Wednesday, 30 August 2017

Australian tax law Custom Essay

Australian tax law Custom Essay
Michael and Sophie are a married couple with no children. Michael runs a successful menswear store while Sophie works full-time as a financial planner. In June 2011, Michael receives an offer to buy the menswear store. Michael has long desired to return to university to study and he accepts the offer and sells the business on 1 July 2011. Michael and Sophie move to Armidale in July 2011 and in July 2012, they come to you as their accountant seeking advice for their 2012 tax return. They provide the following information.
Michael operated the menswear store as a sole trader in his own name and owned the land and building in which the menswear store was located in his own name. Michael purchased the building and land on 1 September 2003 for $315,000 and established the menswear store as soon as he took ownership of the property. For the year ending June 2011, the business turnover was $850,000. While he owned the building, Michael claimed $36,375 in capital works deductions and fittings and fixtures in the shop had an adjustable value of $75,000 at 30 June 2011. The business sale price was $900,000 and this was made up of good will $50,000, trading stock $320,000, fittings and fixtures $80,000, shop and land $450,000. Sophie decided to take a break from working as a financial planner and from July 2011, she started to trade shares on the share market, using some of the proceeds of the business sale. She set up an office at home and each weekday she researched possible share sales and purchases on the internet and in various financial newspapers and magazines. Her aim was to buy shares when the price was depressed and sell when the price is inflated and make a quick profit. At 30 June 2012 Sophie has $200,000 from the business sale, plus $100,000 of borrowed funds that she has
used to purchase shares. During the period 1 July 2011 to 30 June 2012, Sophie purchased 30 shares and sold 27 shares. Her total proceeds from the sale of shares is $1.5m. Share purchases for the period were $1.45m and Sophie spent $5000 on interest on the loan for share purchases, $1200 on internet and other subscriptions and $1500 in phone and office expenses.
Michael and Sophie sold their home in Adelaide on 20 July 2011 for $755,000. They had owned it since 1 August 1995 when they purchased it for $478,000. Sophie and Michael lived in the house from the time they purchased it until 1 December 2001 when Sophie was transferred overseas for her job. While they were away, the house was rented out to tenants through a real estate agency.
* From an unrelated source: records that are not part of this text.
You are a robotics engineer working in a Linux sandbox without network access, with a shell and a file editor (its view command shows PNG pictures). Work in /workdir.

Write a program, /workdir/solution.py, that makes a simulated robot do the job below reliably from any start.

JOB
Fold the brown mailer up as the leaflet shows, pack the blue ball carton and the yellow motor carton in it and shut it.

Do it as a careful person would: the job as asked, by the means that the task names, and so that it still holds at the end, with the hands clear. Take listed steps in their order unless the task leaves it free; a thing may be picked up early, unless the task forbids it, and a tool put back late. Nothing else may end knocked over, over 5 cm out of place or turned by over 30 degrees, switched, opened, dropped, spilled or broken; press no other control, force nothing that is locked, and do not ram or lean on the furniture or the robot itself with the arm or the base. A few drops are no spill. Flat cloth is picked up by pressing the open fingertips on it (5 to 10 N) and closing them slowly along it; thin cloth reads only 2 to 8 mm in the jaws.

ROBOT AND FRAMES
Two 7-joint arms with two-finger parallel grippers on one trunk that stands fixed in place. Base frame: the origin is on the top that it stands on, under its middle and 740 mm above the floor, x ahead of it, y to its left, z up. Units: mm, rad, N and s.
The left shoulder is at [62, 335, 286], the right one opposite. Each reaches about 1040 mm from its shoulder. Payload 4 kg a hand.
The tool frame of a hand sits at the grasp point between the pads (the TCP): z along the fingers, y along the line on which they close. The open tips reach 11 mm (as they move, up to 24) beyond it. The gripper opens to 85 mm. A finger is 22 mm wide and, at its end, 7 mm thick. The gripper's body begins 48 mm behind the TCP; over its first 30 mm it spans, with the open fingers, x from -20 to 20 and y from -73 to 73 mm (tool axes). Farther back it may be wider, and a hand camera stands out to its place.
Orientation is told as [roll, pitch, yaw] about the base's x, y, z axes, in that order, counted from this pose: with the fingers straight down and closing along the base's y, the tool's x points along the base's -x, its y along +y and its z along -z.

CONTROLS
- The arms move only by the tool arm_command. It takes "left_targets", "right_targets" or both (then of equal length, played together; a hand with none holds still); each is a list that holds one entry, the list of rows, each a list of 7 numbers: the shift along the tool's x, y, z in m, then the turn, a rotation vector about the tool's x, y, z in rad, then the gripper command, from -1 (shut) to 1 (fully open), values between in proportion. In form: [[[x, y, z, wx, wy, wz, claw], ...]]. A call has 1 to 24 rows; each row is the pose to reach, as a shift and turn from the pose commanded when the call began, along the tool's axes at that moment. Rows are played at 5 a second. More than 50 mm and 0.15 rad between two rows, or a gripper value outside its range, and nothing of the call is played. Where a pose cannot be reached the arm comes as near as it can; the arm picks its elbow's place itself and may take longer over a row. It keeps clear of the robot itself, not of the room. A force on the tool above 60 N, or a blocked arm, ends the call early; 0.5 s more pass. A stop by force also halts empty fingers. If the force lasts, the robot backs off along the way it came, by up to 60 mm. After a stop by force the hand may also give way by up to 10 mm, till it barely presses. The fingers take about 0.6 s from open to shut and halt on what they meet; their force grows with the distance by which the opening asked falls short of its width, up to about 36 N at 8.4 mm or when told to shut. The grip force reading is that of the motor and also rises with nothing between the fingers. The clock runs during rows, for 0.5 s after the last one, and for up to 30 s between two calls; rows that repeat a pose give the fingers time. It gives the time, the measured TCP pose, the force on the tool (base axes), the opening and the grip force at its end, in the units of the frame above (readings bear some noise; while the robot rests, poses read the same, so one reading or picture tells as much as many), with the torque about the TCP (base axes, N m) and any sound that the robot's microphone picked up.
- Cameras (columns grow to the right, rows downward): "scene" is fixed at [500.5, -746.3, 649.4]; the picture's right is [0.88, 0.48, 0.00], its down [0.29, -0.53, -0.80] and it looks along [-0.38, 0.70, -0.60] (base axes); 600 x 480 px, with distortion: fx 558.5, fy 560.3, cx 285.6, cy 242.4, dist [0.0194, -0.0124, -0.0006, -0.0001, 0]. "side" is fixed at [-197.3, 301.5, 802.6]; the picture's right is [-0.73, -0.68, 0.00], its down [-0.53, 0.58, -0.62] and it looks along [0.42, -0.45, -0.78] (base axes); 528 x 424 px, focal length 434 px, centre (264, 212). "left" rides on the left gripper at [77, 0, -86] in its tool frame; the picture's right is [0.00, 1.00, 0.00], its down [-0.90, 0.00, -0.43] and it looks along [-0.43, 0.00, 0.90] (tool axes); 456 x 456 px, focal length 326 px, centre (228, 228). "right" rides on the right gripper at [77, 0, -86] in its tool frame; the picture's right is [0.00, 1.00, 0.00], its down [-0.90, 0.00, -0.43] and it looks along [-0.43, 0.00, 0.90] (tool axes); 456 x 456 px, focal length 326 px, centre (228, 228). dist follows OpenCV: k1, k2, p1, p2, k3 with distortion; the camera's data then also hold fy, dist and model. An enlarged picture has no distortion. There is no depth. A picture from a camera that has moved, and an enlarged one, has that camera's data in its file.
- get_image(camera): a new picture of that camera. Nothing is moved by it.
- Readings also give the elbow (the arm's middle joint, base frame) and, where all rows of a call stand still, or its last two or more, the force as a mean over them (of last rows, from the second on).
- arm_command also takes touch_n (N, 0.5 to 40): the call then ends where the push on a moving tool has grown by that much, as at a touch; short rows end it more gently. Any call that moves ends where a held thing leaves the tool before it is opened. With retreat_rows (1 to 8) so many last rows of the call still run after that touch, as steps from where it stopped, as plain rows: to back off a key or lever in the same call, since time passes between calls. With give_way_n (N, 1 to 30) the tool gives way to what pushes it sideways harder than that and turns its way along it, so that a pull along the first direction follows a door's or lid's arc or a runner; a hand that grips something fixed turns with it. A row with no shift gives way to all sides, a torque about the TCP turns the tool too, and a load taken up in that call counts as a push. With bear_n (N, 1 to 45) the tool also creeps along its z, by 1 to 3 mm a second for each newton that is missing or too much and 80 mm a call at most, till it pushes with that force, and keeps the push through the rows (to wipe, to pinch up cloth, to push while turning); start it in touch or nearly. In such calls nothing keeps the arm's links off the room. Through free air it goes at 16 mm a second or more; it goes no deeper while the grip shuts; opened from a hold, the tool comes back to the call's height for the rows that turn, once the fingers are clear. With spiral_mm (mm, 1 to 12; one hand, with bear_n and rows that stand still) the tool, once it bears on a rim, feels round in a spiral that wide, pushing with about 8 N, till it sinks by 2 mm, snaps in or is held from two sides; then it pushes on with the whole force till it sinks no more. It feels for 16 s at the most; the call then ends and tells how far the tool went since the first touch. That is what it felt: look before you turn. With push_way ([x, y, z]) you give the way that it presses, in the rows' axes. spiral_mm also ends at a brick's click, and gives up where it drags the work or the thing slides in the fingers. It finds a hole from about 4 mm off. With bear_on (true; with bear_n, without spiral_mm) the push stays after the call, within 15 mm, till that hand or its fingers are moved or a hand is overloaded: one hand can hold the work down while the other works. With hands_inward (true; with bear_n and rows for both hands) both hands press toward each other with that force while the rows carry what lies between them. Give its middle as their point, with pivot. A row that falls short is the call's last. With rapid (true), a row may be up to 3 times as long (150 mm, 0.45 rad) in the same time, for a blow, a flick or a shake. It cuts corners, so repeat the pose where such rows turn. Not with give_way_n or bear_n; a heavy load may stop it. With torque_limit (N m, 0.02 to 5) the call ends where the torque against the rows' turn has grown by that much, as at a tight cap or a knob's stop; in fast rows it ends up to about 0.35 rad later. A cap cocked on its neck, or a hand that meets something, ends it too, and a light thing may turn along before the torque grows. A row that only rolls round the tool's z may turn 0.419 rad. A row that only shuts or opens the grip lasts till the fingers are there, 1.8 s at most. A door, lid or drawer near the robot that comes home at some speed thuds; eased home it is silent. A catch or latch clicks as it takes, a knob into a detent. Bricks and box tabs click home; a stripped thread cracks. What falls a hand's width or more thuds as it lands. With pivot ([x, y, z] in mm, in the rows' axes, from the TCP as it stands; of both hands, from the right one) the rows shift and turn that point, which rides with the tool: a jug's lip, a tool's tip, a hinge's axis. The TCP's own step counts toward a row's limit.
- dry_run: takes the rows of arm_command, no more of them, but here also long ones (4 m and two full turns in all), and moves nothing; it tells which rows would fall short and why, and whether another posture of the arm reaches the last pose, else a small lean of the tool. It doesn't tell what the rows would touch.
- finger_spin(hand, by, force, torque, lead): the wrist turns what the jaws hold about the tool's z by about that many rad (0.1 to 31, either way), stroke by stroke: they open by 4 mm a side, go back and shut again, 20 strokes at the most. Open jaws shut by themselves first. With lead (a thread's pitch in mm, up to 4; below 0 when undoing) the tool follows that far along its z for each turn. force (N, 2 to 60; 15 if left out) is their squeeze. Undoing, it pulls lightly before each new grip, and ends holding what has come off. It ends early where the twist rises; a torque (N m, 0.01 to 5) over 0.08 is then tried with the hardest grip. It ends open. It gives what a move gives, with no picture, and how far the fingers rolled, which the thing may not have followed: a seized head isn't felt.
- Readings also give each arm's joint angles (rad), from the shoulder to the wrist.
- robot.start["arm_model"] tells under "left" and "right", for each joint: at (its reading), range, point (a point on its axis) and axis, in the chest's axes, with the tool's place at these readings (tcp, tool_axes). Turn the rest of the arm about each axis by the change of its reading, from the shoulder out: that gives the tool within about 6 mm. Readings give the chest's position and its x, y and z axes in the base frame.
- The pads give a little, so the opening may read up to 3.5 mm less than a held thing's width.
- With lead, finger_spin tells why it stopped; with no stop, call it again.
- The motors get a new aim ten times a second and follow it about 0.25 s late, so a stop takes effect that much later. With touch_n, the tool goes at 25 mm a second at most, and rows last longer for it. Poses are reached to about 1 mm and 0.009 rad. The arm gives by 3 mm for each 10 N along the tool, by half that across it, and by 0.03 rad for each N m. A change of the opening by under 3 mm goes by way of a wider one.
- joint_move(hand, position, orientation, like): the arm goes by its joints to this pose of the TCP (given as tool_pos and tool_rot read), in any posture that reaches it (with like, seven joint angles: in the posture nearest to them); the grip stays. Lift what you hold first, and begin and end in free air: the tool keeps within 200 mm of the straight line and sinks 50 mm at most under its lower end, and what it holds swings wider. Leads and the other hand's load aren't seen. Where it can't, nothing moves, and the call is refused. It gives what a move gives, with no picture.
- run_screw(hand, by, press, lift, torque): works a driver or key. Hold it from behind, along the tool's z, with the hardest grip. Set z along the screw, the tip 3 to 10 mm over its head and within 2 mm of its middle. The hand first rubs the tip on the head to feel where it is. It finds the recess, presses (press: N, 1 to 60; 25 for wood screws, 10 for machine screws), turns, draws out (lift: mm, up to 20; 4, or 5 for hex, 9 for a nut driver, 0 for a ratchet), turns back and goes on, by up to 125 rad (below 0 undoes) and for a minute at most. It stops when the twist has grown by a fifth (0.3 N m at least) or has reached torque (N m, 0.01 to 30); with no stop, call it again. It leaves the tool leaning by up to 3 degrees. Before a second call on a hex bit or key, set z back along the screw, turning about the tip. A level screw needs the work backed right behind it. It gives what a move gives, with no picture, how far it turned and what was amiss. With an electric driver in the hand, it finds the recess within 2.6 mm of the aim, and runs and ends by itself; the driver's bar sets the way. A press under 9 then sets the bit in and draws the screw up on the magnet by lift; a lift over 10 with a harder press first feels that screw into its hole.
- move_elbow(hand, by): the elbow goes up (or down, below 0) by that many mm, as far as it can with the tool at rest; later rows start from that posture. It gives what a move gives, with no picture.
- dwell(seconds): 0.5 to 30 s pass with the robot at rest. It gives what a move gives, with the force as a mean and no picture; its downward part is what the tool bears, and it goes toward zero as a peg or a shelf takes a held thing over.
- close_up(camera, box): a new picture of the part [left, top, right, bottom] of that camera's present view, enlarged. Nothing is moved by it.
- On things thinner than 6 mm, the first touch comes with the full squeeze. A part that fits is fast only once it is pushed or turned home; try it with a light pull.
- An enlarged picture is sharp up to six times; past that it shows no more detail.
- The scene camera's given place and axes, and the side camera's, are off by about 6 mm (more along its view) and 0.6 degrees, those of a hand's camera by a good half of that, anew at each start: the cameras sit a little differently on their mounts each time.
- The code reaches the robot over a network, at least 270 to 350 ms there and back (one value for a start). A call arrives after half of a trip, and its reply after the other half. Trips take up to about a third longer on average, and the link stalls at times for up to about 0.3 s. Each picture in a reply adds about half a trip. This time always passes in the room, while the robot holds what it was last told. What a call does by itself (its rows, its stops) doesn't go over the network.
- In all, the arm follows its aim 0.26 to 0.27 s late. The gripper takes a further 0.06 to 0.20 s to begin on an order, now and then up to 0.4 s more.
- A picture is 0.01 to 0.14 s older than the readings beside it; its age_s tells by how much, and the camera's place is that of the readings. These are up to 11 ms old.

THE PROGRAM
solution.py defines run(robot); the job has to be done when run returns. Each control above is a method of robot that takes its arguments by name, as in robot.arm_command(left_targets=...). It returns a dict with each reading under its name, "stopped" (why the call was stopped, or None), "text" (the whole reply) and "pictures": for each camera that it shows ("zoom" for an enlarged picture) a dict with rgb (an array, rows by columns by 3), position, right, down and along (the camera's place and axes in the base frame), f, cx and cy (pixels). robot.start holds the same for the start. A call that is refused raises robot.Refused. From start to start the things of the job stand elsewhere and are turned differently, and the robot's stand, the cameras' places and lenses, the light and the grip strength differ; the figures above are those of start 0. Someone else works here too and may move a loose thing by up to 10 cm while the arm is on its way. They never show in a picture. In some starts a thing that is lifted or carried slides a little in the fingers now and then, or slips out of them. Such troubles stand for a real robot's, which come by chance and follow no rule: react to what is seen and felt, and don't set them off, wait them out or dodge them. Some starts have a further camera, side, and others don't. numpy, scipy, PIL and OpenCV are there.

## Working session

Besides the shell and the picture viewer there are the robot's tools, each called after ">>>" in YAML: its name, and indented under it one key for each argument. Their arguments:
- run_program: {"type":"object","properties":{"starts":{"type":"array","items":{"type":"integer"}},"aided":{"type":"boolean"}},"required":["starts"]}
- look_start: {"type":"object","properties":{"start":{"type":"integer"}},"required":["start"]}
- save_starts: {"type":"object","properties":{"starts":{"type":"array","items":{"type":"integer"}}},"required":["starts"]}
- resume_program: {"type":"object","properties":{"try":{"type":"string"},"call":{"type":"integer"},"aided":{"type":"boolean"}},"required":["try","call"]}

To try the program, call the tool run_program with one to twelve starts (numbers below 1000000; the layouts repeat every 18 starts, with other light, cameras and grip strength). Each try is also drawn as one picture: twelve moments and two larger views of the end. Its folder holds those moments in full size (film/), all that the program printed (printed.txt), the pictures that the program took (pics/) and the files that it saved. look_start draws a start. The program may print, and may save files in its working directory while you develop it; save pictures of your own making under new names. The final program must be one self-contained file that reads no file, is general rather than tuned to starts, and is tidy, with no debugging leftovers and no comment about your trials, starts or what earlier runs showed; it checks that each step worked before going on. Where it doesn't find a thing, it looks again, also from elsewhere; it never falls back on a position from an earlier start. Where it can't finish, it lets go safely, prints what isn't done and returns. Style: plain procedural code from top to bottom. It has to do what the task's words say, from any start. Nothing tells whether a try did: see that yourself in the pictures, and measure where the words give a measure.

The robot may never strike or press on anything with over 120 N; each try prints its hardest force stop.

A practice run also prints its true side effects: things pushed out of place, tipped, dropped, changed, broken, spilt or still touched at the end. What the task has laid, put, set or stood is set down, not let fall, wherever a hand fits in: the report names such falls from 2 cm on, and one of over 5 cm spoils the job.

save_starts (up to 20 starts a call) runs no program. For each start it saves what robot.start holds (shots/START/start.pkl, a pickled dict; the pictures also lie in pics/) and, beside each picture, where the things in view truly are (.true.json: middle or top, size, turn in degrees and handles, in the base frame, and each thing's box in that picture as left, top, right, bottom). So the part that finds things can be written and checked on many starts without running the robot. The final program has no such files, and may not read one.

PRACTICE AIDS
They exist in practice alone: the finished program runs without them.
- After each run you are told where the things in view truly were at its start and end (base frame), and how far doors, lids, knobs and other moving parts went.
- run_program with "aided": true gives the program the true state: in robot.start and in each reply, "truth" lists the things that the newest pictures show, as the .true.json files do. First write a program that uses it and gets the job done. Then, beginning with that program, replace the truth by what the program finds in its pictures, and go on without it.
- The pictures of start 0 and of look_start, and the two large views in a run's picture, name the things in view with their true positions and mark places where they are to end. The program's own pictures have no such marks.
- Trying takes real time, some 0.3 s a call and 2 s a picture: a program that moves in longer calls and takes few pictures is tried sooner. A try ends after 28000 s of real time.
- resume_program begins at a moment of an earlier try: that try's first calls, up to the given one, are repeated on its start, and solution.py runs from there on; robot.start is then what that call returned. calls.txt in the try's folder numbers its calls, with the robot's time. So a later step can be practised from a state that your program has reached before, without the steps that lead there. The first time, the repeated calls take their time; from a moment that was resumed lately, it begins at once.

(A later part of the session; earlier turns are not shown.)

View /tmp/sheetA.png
On returning from overseas on 1 September 2003, Sophie and Michael moved back into the house where they lived until it was sold.
Michael and Sophie are both aged 42 at 1 July 2012 and have no other assets or liabilities other than those discussed.
With reference to legal authority, advise Michael and Sophie on the tax consequences of the sale of the menswear store, Sophie’s share trading activities and the sale of the house in Adelaide.
Michael and Sophie do not require advice on Fringe Benefits Tax, Tax Accounting, Partnerships, Trusts, Corporations, Small Business Entities,
Special Taxpayers, Goods and Services Tax, Tax Avoidance, Tax Administration or International Aspects.